Darry was working overtime again. Ponyboy had gotten a job at the DX over the summer, and was continuing to work there part-time now that school had started again.

Darry didn't know about the job at first. He would have flipped if Ponyboy had told him. But then he had had to go to the doctor, who diagnosed him with ulcers from too much stress and working too much.

Ponyboy had then shown him the money he had earned. He hadn't spent a penny of it; he had been saving it to help pay for college. He presented it to Darry as soon as his older brother came home from the hospital.

"You can't keep working this hard, Darry," Ponyboy had said before Darry could argue. "You'll kill yourself first."

So Ponyboy was still working at the DX, doing the counter job Soda had done before.
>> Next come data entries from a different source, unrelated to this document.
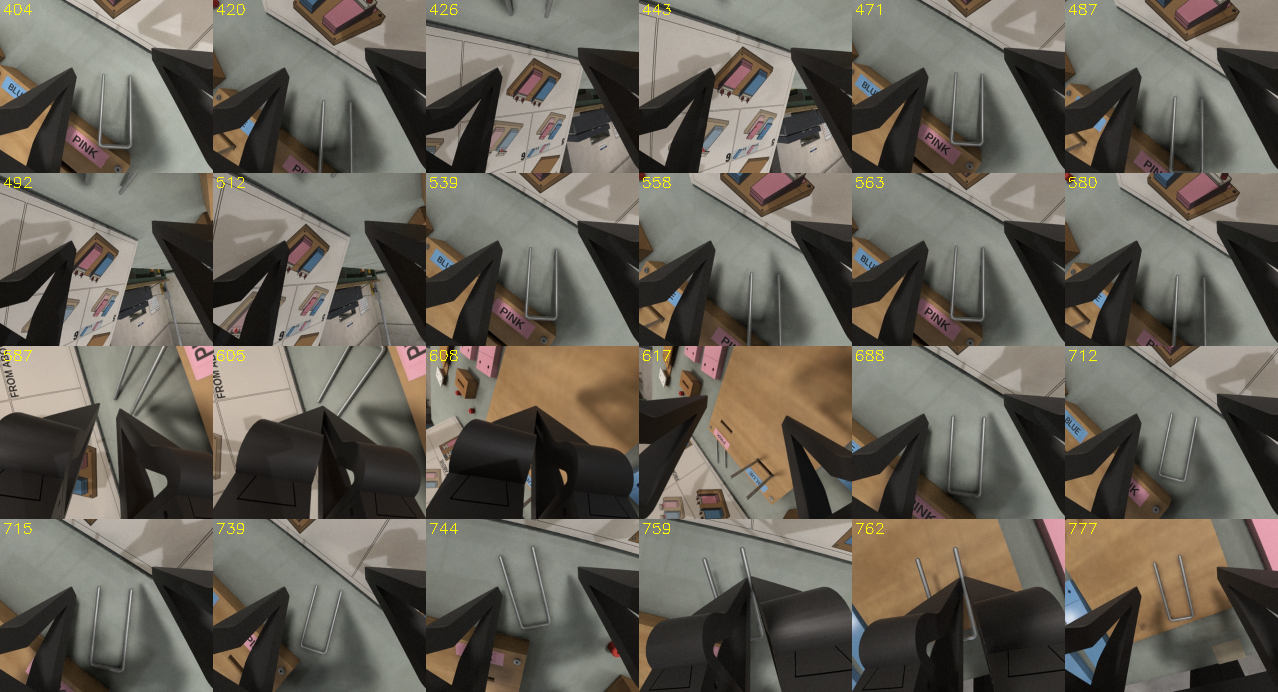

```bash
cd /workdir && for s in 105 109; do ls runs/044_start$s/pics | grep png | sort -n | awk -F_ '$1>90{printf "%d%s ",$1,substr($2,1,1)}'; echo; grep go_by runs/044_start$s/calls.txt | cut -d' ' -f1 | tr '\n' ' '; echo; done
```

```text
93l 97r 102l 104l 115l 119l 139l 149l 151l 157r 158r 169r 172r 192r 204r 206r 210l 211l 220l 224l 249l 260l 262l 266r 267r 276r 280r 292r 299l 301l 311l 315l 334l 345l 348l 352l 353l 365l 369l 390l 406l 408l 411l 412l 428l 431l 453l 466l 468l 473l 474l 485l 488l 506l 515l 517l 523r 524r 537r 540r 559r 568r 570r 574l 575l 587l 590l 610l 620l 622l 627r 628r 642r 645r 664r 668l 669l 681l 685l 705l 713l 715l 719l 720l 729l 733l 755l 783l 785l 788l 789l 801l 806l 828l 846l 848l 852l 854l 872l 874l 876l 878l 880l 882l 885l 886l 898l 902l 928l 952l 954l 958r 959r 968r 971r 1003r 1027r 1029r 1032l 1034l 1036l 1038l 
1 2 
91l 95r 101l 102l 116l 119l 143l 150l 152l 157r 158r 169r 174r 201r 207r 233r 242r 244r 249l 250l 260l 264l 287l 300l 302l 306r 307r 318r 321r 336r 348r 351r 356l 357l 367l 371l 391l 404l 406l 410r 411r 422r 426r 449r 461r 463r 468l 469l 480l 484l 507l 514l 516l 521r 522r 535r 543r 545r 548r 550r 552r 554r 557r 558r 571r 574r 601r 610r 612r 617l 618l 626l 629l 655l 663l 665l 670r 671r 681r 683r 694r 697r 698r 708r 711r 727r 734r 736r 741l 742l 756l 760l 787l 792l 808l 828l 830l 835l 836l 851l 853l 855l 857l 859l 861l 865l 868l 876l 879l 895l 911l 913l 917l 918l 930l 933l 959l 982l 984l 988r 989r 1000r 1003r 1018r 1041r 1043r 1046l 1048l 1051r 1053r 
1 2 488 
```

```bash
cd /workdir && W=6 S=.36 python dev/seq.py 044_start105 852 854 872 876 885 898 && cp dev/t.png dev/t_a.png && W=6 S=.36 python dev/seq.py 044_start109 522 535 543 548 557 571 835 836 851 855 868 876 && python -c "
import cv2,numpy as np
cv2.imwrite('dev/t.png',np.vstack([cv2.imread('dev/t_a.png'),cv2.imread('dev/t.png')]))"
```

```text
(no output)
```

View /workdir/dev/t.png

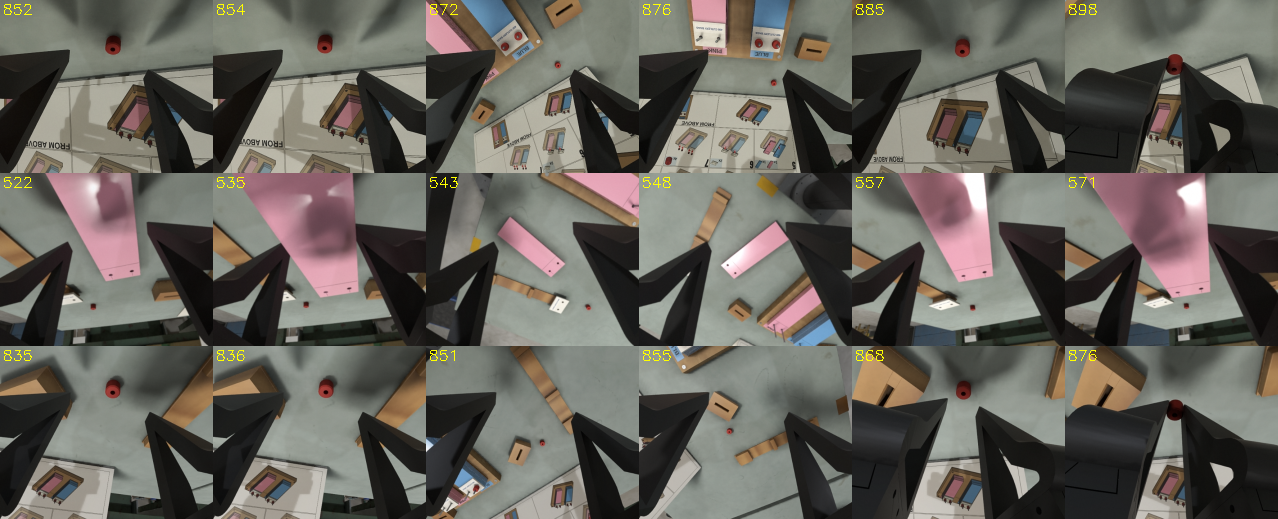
The manager was the same one who had hired Soda, and he always grinned and shook his head whenever he saw Ponyboy talking to a female customer.

"Just the same as your older brother," he said. "All the young ladies' cars just happen to break down on the opposite side of town. Hoo boy."

Ponyboy wasn't taking too many hard classes this year, and he was sure glad of it. Between track, his job and school, he didn't have much time left.

He had been dating this pretty young girl, Cathy, but he had broken up with her. She was gorgeous, but he could tell she still wasn't over her ex-boyfriend, Bryon Douglass. He didn't have much time for dates anyway.

He still wrote Soda daily, no matter how tired he was. He hoped his brother was getting all his letters.

He wondered how post worked over there. He knew Vietnam was damp, because a lot of Soda's letters were crinkled like they had been wet.